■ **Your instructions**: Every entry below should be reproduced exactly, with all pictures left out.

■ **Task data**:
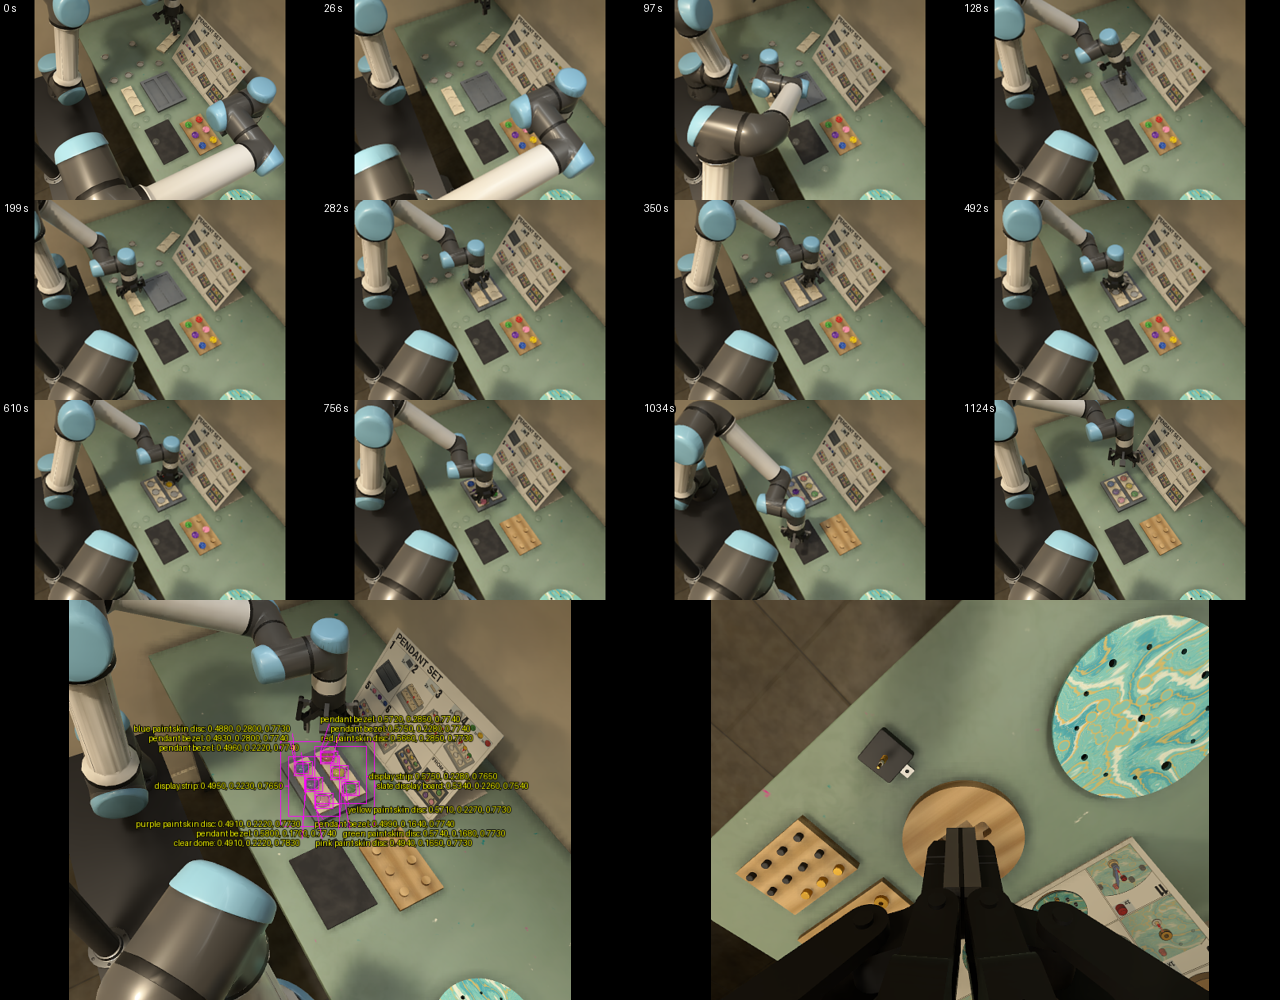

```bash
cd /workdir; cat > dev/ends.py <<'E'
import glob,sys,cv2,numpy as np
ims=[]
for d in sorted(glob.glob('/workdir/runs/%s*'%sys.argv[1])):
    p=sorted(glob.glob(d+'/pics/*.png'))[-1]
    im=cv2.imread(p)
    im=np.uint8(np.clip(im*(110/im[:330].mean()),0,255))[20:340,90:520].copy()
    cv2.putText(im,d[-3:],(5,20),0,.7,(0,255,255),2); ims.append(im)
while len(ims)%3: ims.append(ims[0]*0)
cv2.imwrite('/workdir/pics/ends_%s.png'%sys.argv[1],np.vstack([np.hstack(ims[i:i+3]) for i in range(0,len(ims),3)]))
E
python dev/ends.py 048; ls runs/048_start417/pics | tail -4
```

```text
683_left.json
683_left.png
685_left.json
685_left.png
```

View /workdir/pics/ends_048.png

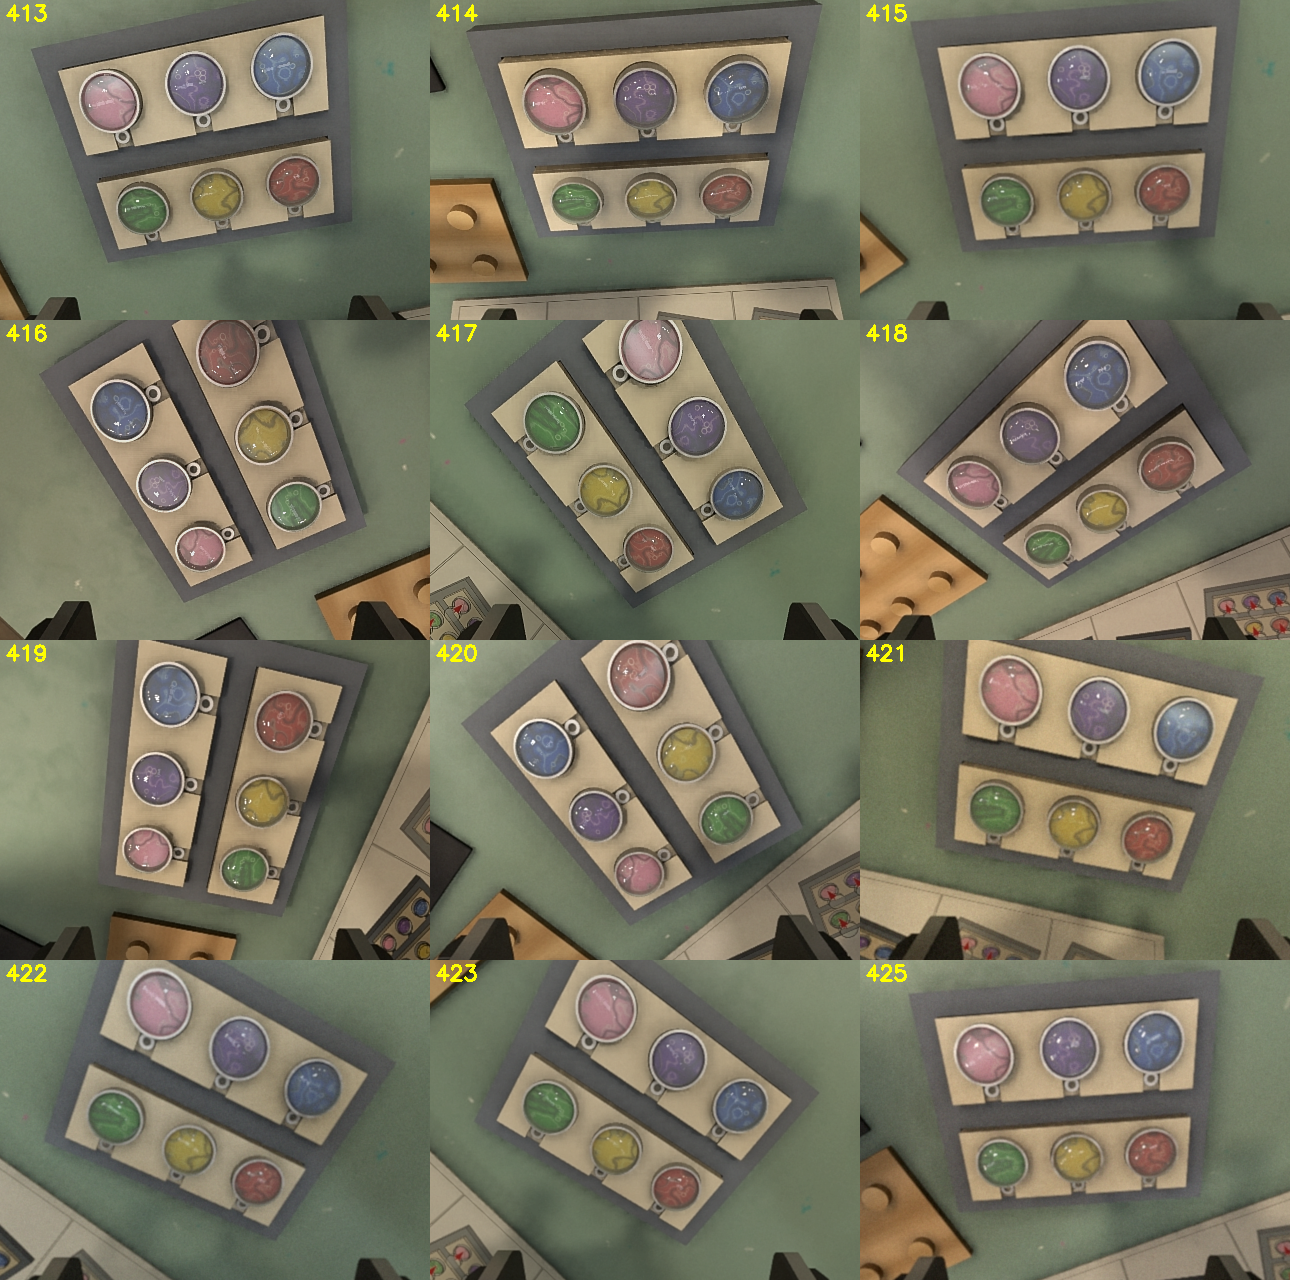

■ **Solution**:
```bash
cd /workdir; cat > dev/ends.py <<'E'
import glob,sys,cv2,numpy as np
ims=[]
for d in sorted(glob.glob('/workdir/runs/%s*'%sys.argv[1])):
    p=sorted(glob.glob(d+'/pics/*.png'))[-1]
    im=cv2.imread(p)
    im=np.uint8(np.clip(im*(110/im[:330].mean()),0,255))[20:340,90:520].copy()
    cv2.putText(im,d[-3:],(5,20),0,.7,(0,255,255),2); ims.append(im)
while len(ims)%3: ims.append(ims[0]*0)
cv2.imwrite('/workdir/pics/ends_%s.png'%sys.argv[1],np.vstack([np.hstack(ims[i:i+3]) for i in range(0,len(ims),3)]))
E
python dev/ends.py 048; ls runs/048_start417/pics | tail -4
```

```text
683_left.json
683_left.png
685_left.json
685_left.png
```

View /workdir/pics/ends_048.png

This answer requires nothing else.